Se produjo una segunda explosión. Una vaharada de calor ascendió hasta donde se encontraban los espectadores. La deflagración convirtió la ladera en un horno feroz.
Fen, hasta entonces inmóvil en la carretera, de repente se vio dominado por una febril actividad. Comenzó a correr ladera abajo hacia aquel horno de calor blanco. Pero apenas había llegado a la mitad cuando lo sujetaron del brazo, por detrás, y se volvió para ver el rostro ennegrecido de Stagge. El superintendente tenía quemaduras graves, y el resplandor de las llamas solo conseguía que pareciera un habitante de algún espantoso círculo infernal.
—Yo que usted no lo haría, señor —le advirtió—. Aunque quisiera sacrificarse, nunca conseguiría sacar de ahí lo que busca. Y, de todos modos, puede que ni siquiera esté ahí.
Fen se detuvo, reconociendo que su pretensión era inútil. Le hizo al superintendente un gesto señalando a la figura humana, encogida e inidentificable que aguardaba tendida junto a Daphne y el señor Plumstead y el camionero.
—¿Está muerto? —preguntó.
—No, señor. Vive. Pero solo de momento. Tengo que llevarlo de inmediato a un hospital.

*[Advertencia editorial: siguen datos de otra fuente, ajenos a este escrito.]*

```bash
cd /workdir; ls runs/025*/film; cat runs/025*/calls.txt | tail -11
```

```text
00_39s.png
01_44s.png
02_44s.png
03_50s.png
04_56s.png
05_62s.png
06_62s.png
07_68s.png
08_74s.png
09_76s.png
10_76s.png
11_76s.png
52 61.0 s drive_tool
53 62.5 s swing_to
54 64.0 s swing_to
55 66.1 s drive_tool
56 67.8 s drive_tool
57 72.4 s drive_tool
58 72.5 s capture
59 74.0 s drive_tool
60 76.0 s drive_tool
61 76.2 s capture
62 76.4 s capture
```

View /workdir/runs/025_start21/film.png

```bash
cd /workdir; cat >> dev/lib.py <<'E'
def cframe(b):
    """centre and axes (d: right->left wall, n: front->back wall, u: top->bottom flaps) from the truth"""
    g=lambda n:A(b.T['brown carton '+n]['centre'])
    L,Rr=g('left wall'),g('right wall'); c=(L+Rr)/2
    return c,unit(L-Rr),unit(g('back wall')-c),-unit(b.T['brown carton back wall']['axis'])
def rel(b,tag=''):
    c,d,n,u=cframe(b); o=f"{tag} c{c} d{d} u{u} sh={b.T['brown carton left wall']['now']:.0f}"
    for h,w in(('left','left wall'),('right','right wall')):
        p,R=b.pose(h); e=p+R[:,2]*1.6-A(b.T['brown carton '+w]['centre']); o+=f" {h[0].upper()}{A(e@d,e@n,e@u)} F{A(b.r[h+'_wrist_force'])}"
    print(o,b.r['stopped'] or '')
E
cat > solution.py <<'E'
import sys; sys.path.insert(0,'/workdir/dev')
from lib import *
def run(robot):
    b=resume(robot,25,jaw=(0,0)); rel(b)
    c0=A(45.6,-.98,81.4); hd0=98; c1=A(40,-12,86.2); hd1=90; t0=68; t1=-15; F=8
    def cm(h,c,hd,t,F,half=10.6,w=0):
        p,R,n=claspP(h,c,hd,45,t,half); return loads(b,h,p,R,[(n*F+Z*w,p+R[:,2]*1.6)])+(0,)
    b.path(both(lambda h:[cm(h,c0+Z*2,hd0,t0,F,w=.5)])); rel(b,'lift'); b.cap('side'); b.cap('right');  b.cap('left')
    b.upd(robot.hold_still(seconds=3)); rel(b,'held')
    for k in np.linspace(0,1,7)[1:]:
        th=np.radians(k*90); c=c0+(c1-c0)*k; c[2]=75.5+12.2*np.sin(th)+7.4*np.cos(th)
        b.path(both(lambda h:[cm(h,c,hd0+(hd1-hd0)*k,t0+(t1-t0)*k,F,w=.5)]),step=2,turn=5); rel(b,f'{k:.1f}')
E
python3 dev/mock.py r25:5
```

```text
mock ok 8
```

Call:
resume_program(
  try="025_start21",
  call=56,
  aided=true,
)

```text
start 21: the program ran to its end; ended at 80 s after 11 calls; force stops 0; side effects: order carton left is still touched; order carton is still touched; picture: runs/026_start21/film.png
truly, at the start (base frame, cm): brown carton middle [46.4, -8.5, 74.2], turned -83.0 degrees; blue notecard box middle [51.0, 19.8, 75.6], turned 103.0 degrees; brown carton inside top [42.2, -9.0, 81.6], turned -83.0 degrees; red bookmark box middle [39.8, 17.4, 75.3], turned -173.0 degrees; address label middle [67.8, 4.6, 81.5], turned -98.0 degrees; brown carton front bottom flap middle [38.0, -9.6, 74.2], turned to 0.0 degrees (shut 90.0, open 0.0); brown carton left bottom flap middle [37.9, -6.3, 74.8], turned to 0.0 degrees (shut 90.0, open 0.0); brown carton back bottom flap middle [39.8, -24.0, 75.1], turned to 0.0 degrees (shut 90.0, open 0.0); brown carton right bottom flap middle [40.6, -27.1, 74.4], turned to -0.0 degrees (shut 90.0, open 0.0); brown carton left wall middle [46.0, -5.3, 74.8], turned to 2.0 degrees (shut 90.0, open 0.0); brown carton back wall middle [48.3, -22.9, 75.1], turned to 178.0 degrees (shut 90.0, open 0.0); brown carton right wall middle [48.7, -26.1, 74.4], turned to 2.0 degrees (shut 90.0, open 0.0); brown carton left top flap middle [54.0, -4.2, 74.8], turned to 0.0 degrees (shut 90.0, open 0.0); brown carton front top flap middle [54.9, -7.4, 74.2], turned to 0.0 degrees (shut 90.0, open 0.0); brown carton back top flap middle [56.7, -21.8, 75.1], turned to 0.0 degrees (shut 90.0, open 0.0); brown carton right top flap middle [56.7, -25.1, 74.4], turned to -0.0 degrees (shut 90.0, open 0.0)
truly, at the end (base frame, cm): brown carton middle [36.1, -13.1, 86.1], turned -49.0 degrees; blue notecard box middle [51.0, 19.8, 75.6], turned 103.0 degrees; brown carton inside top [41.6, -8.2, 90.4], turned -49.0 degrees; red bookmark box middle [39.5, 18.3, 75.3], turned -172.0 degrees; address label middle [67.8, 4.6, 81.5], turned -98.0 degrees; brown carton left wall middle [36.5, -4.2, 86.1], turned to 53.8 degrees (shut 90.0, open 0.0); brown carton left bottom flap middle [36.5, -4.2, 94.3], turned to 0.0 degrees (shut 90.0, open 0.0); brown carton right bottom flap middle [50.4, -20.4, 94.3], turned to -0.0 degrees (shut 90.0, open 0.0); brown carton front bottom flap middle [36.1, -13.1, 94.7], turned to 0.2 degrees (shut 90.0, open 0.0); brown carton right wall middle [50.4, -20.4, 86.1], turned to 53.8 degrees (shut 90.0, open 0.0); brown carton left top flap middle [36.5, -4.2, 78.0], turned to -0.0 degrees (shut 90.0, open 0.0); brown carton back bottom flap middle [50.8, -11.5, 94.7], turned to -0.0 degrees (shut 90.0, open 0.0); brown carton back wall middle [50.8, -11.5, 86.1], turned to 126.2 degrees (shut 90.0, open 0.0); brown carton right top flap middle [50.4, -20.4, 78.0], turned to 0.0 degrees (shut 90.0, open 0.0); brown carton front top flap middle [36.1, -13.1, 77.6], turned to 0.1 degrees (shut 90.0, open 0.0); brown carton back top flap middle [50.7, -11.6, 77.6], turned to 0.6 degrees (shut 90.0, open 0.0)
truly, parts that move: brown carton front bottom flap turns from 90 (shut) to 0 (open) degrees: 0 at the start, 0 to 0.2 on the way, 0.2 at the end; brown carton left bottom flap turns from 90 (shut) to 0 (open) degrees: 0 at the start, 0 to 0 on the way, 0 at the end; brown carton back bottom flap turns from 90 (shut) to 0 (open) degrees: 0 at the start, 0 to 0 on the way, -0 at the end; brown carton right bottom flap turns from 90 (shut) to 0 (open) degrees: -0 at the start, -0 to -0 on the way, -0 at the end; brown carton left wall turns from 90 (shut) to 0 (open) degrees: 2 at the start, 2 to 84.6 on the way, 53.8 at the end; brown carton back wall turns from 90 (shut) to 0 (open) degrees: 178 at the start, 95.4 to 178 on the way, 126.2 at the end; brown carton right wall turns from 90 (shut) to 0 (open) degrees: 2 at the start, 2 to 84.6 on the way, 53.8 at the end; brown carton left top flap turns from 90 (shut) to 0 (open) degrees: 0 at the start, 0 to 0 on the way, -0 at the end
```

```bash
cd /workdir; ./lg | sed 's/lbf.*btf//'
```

—Es usted el que debe ir a un hospital —dijo Fen—. Él va a morir de todos modos.
—Lo mío no tiene ninguna importancia —dijo Stagge con una mueca—. Saldré de esta.
Se alejó cojeando. Fen volvió la mirada hacia el fondo del terraplén: el vehículo aún seguía ardiendo. El director llegó a su altura.
—¿Quién es? —preguntó—. ¡Por el amor de Dios, Gervase!, ¿quién es?
Fen lo miró como si no comprendiera sus palabras. El director repitió de nuevo su pregunta incluso con más vehemencia.
—Mi querido amigo —dijo Fen—. No me daba cuenta de que aún no sabías nada de nada… Es tu secretario, naturalmente. Es Galbraith.